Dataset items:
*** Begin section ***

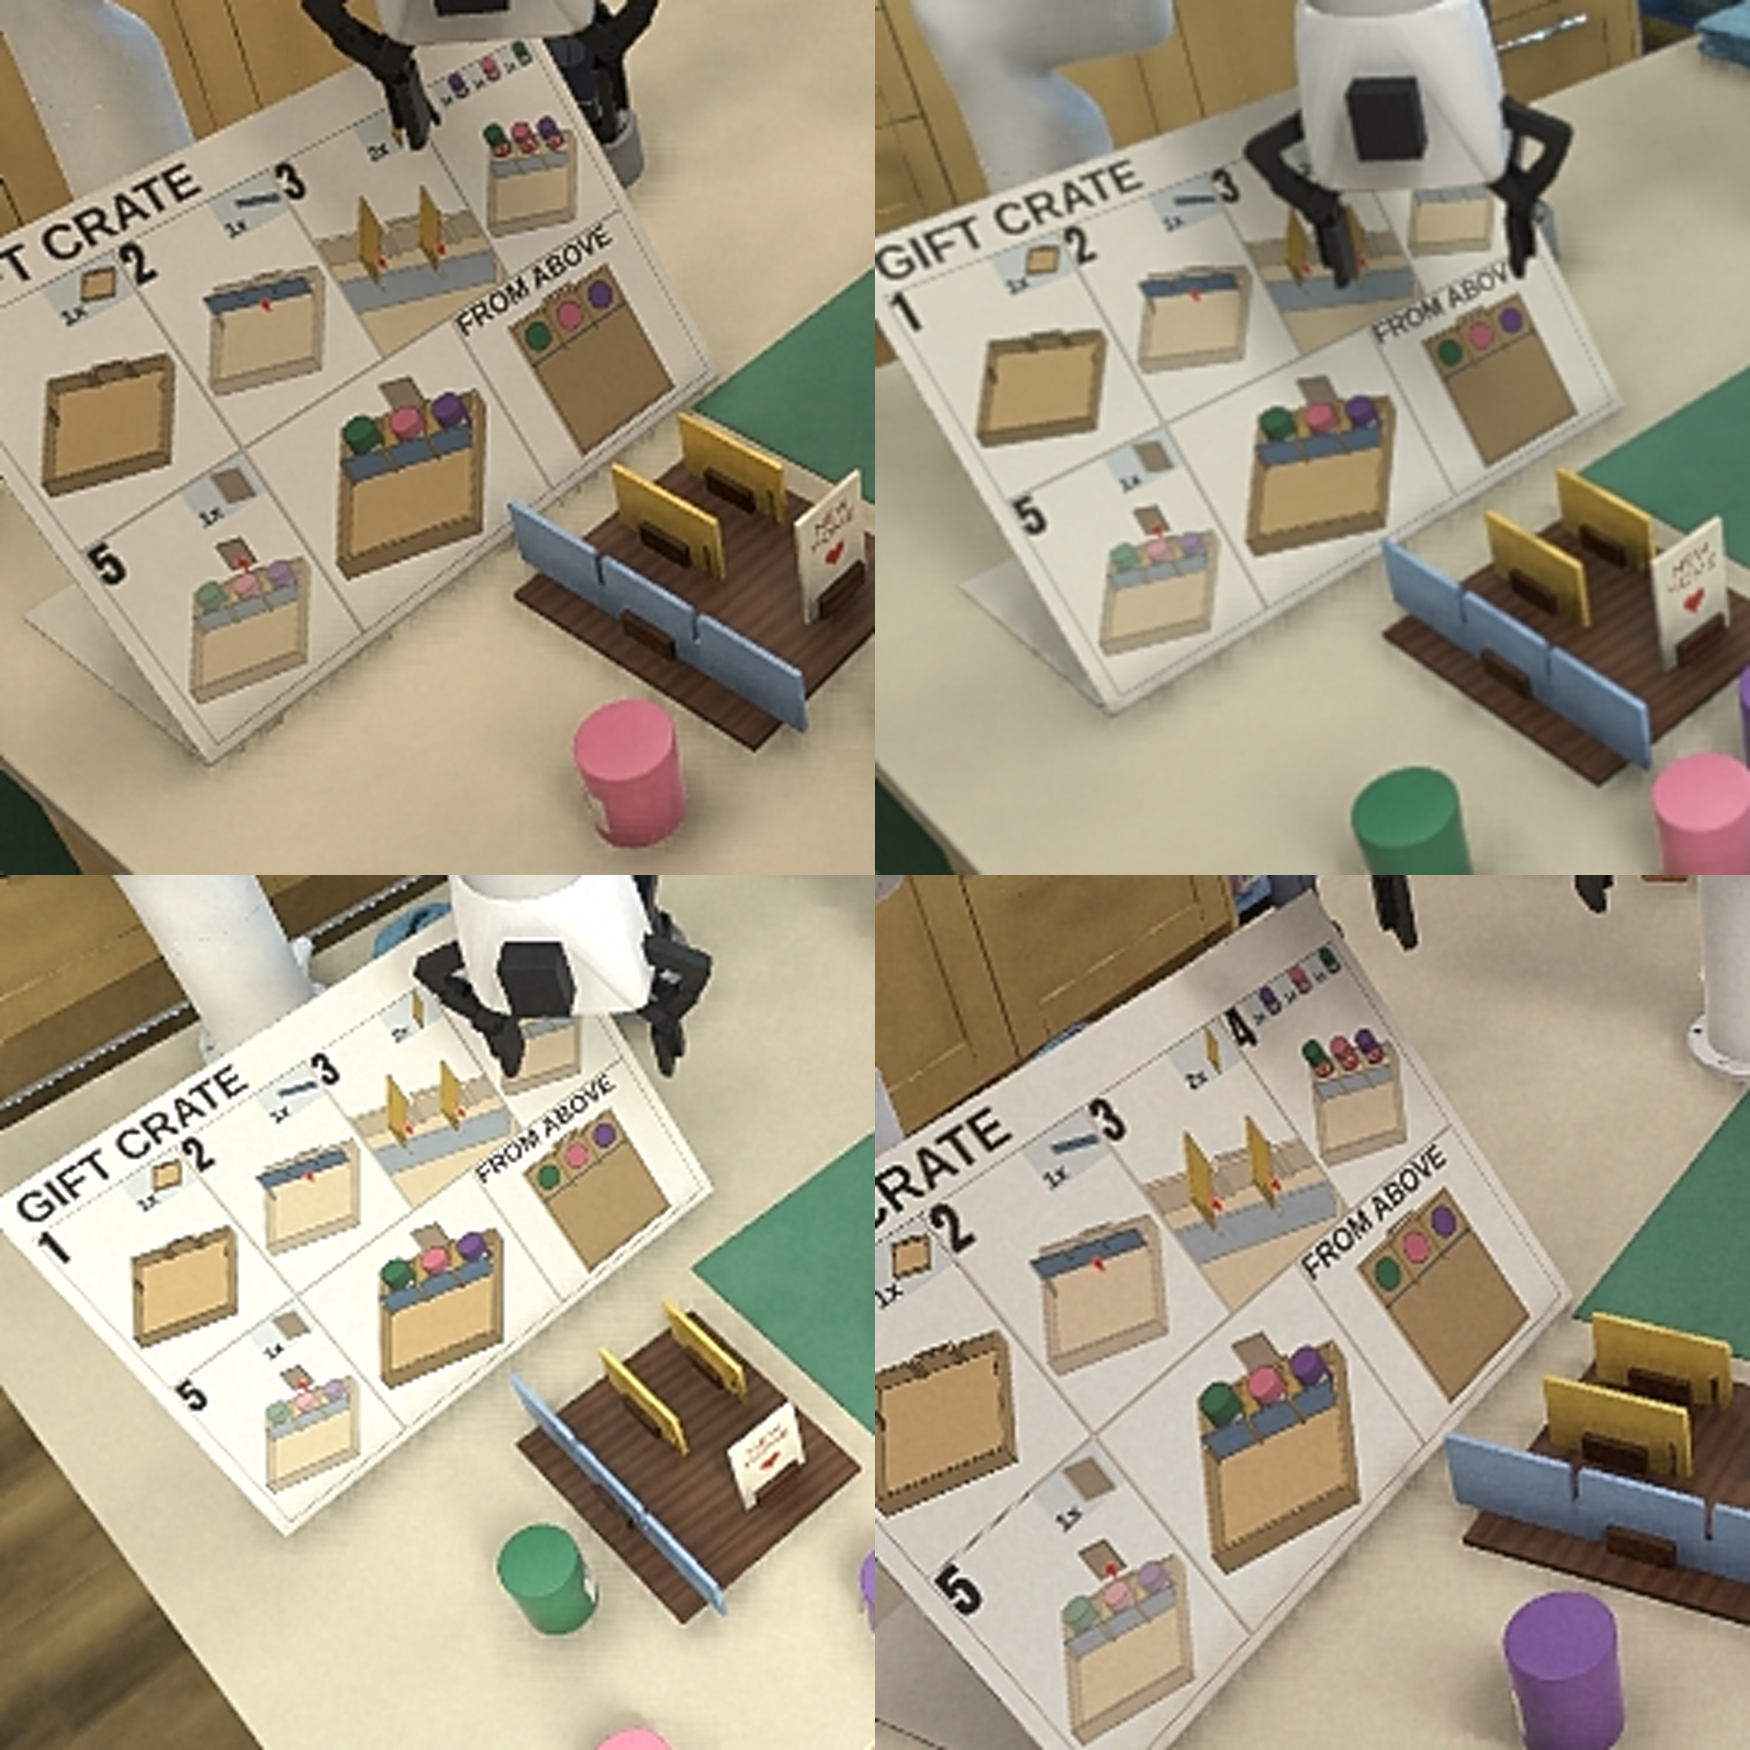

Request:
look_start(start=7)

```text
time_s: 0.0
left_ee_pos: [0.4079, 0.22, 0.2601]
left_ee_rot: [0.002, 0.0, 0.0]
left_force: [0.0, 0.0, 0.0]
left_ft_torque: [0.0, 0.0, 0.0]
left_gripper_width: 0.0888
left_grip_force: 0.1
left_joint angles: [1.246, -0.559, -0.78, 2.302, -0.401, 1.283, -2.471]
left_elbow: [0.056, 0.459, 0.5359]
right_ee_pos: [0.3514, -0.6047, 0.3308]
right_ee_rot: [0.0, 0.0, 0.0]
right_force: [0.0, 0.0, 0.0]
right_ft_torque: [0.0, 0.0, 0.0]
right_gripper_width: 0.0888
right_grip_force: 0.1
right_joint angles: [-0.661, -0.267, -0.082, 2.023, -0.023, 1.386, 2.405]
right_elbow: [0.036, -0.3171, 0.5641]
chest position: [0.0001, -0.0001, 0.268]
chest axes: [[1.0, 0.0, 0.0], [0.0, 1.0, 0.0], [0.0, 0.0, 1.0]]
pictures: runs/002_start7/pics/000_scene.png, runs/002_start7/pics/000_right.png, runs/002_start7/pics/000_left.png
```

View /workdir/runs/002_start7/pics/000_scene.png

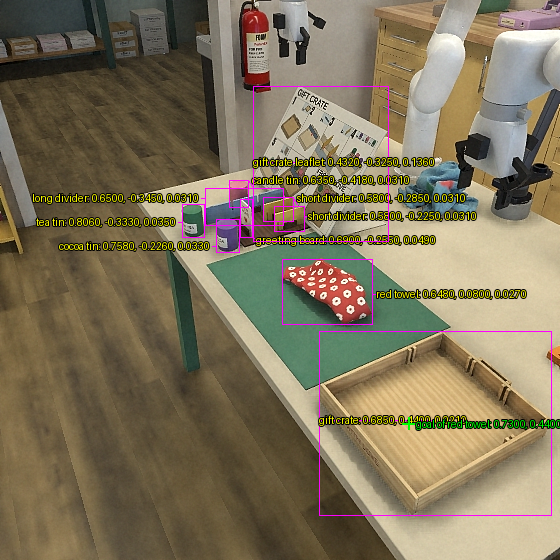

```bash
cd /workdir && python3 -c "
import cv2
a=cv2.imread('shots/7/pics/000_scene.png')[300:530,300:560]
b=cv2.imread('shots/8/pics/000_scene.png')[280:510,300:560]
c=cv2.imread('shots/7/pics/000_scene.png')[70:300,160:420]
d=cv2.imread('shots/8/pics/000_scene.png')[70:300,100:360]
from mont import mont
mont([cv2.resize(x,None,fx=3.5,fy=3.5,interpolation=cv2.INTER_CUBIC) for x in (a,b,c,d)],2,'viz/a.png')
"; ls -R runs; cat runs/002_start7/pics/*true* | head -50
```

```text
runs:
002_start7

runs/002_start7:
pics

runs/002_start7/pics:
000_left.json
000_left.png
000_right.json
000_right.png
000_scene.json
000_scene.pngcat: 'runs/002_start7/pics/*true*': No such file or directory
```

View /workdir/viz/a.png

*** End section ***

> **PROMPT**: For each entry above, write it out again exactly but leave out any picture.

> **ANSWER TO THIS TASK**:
Request:
look_start(start=7)

```text
time_s: 0.0
left_ee_pos: [0.4079, 0.22, 0.2601]
left_ee_rot: [0.002, 0.0, 0.0]
left_force: [0.0, 0.0, 0.0]
left_ft_torque: [0.0, 0.0, 0.0]
left_gripper_width: 0.0888
left_grip_force: 0.1
left_joint angles: [1.246, -0.559, -0.78, 2.302, -0.401, 1.283, -2.471]
left_elbow: [0.056, 0.459, 0.5359]
right_ee_pos: [0.3514, -0.6047, 0.3308]
right_ee_rot: [0.0, 0.0, 0.0]
right_force: [0.0, 0.0, 0.0]
right_ft_torque: [0.0, 0.0, 0.0]
right_gripper_width: 0.0888
right_grip_force: 0.1
right_joint angles: [-0.661, -0.267, -0.082, 2.023, -0.023, 1.386, 2.405]
right_elbow: [0.036, -0.3171, 0.5641]
chest position: [0.0001, -0.0001, 0.268]
chest axes: [[1.0, 0.0, 0.0], [0.0, 1.0, 0.0], [0.0, 0.0, 1.0]]
pictures: runs/002_start7/pics/000_scene.png, runs/002_start7/pics/000_right.png, runs/002_start7/pics/000_left.png
```

View /workdir/runs/002_start7/pics/000_scene.png


```bash
cd /workdir && python3 -c "
import cv2
a=cv2.imread('shots/7/pics/000_scene.png')[300:530,300:560]
b=cv2.imread('shots/8/pics/000_scene.png')[280:510,300:560]
c=cv2.imread('shots/7/pics/000_scene.png')[70:300,160:420]
d=cv2.imread('shots/8/pics/000_scene.png')[70:300,100:360]
from mont import mont
mont([cv2.resize(x,None,fx=3.5,fy=3.5,interpolation=cv2.INTER_CUBIC) for x in (a,b,c,d)],2,'viz/a.png')
"; ls -R runs; cat runs/002_start7/pics/*true* | head -50
```

```text
runs:
002_start7

runs/002_start7:
pics

runs/002_start7/pics:
000_left.json
000_left.png
000_right.json
000_right.png
000_scene.json
000_scene.pngcat: 'runs/002_start7/pics/*true*': No such file or directory
```

View /workdir/viz/a.png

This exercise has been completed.